Um blog partilhado por Felisbela Fonseca e Nuno Catarino.

27 janeiro 2004

i-v

i
Entremeai-vos. Ajuntai-vos em lascívia. Eficazmente desordenados mas com sentido, impróprio afinal, mas sentido. Deslocai-vos, pacientes passeantes. Descolorados nessa branquidão toda impassivamente igual. Untai-vos de felicidade até ao rebentamento e por fim voltai. Mas nada me conteis.

ii
Ah, essa inusitada palavra com que me atacas. Não poderias simplesmente guardá-la para logo? Inóspita. Tenho frio e é assim que me aqueces, o calor sim, calorificado quando sinto. Se soubesses da real impossibilidade da inverdade do tempo. Já não acredito na verdade quando és tu quem ma diz. As horas passam mas continuas e então já estou farto desta fraca memória. Despacha-te, antes que a sopa arrefeça.

iii
Jamais havia enunciado tal proposição. No entanto fomos logo por todos apontados - tolos!, como se a verdade fosse nada. E recordo que havia algo mais, sem conseguir, neste tempo todo que passou, focar esse tal. Ignobilmente desfocados, deslocados nessa temporalidade em que à força emergimos.
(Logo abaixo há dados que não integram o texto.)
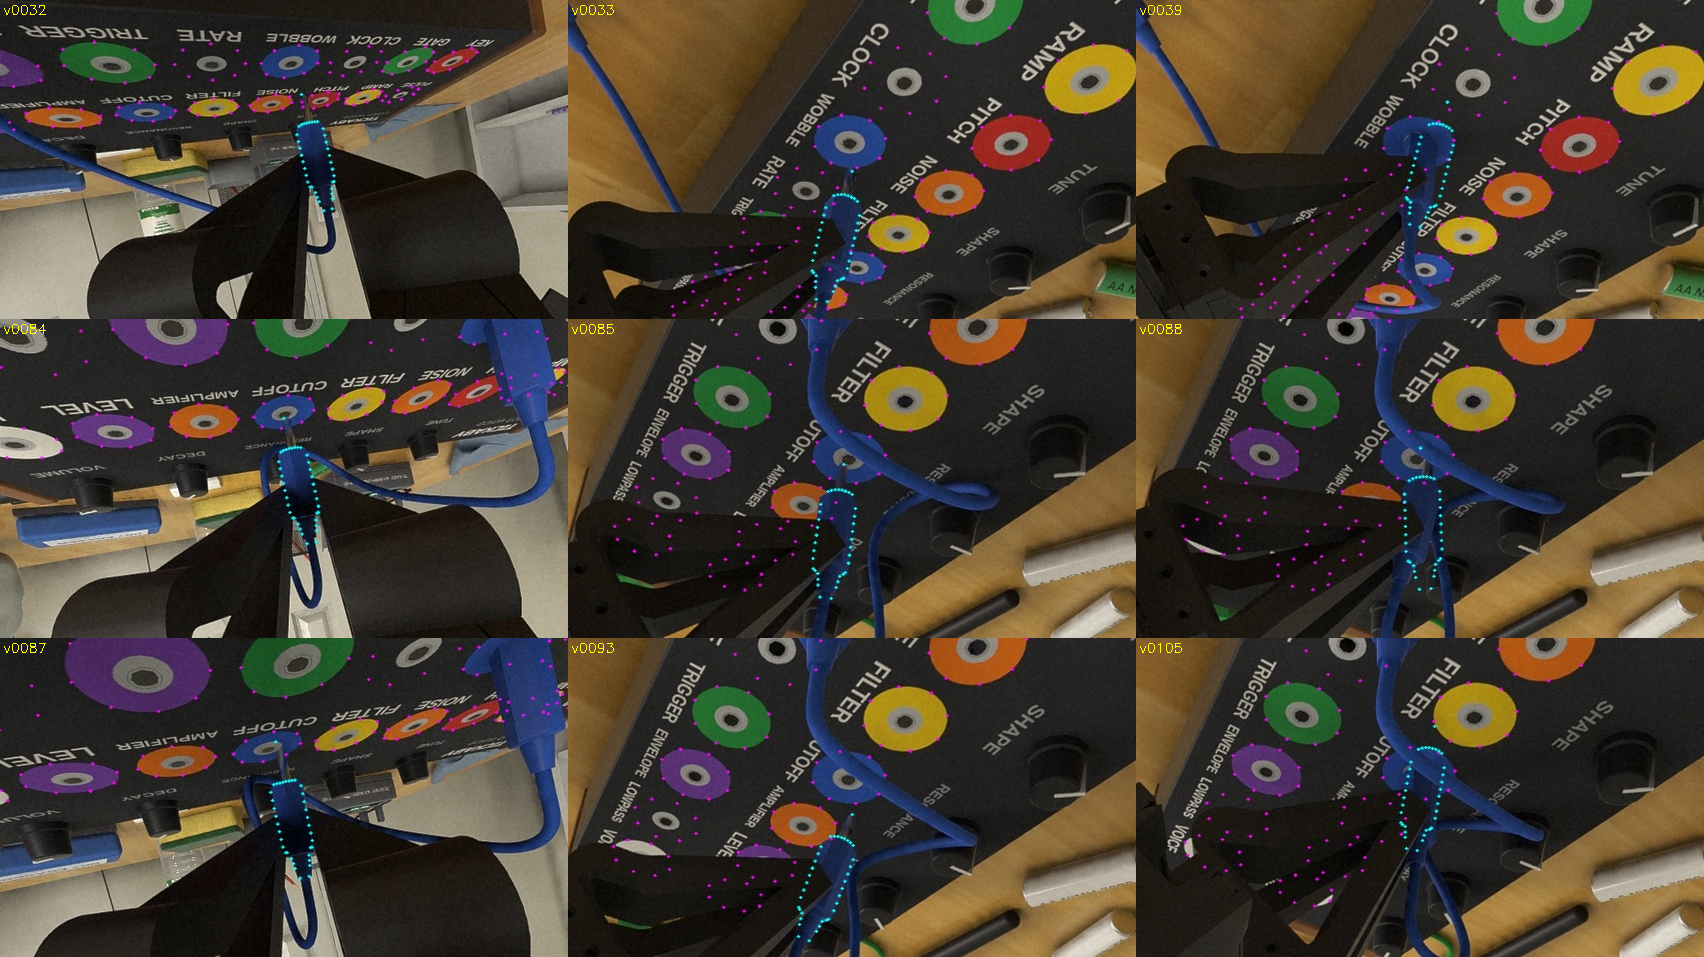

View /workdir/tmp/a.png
E dos dias que assistimos ao seu passar já mais não os soubemos digerir. Inversos a essa tecnológica aparência continuamos os mesmos. Apenas essa lágrima não conseguiu voltar ao sítio de onde partiu.

iv
Vislumbro agora de relance esse maravilhoso mundo de constantes sim's a que nos reportávamos amiúde. Refúgio de preocupações outras, de facto menores mas quanto mais sentidas... Enfaticamente o mundo era distorcido a nosso favor, sem grande dificuldade. Felicidades tantas, mas então não o sabíamos, claro. Ou então não, já o sabias, e tinhas razão no teu choro conformado que eu não resistia a contrariar. Previsões e antecipações goradas sobrou-nos isto.

v
Inabilmente afundo-me na profundidade clara desses olhos, que se dizem castanhos, mas reflectem antes uma crueldade atroz. Prendem-me e ali me deixam, imóvel. Enredado nessa graciosa luminosidade a ideia de fuga é inútil. E então não resisto mesmo. Resistirá alguém? Benzo-me por ter sido o escolhido no feliz sacrifício que se adivinha. Ajoelho-me uma última vez e agradeço-te ao Amor.